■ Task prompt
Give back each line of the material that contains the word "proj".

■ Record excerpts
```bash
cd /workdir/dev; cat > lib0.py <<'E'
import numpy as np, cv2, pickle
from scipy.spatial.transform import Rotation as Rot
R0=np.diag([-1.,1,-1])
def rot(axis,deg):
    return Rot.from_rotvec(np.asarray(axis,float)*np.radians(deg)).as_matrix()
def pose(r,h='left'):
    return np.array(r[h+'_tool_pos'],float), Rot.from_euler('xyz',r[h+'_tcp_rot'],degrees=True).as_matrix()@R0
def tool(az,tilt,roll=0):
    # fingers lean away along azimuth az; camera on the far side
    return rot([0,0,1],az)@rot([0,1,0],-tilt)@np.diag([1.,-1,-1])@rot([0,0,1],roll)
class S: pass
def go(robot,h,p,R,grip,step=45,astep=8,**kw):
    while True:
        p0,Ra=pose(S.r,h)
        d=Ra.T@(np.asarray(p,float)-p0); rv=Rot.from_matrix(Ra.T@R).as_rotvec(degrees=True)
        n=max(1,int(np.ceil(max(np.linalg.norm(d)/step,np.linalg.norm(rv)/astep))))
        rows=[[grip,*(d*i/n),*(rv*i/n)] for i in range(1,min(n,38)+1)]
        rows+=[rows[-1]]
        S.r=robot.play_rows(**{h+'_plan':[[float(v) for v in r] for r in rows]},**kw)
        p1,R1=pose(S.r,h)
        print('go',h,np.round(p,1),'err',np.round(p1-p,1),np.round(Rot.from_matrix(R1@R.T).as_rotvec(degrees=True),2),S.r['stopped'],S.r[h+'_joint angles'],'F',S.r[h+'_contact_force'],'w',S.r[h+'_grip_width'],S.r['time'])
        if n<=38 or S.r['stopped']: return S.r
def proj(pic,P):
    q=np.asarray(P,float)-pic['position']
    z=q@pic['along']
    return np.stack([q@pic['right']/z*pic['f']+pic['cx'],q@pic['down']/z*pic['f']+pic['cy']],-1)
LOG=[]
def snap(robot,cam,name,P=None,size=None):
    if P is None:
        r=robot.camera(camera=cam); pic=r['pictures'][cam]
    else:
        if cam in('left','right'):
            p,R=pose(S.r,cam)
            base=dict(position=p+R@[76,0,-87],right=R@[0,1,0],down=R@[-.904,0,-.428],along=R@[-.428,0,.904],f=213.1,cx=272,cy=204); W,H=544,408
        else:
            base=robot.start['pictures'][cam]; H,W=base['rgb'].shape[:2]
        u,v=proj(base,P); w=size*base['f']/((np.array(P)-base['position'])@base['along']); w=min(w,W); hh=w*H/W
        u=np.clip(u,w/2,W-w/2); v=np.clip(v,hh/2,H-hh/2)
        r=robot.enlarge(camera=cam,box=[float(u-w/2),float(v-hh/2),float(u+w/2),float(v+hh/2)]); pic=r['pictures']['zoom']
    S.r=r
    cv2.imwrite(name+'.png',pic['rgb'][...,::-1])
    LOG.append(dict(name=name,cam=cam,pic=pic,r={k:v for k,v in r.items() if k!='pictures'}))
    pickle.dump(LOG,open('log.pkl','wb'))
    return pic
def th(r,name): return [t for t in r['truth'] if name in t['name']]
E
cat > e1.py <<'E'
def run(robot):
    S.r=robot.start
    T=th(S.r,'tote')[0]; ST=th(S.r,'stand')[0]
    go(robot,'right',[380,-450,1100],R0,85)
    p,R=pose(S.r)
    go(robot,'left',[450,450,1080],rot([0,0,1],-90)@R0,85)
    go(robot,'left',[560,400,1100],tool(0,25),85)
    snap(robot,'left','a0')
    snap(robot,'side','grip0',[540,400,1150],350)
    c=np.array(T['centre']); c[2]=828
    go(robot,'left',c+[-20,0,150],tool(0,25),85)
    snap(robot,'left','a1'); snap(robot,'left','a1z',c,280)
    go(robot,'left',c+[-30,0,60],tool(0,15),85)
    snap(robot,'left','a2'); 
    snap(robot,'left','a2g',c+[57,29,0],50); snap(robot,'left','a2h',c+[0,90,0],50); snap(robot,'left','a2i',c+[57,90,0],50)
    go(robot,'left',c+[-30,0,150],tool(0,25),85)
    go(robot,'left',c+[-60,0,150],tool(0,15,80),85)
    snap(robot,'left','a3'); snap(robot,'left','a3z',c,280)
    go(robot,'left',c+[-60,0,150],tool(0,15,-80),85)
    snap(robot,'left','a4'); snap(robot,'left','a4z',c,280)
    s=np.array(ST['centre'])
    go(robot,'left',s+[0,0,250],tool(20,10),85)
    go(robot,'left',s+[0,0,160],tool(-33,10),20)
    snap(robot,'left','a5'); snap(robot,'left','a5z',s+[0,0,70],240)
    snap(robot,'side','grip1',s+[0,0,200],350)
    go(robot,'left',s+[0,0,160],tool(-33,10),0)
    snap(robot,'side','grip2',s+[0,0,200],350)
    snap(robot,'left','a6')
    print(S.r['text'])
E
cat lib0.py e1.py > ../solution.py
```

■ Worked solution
def proj(pic,P):
        u,v=proj(base,P); w=size*base['f']/((np.array(P)-base['position'])@base['along']); w=min(w,W); hh=w*H/W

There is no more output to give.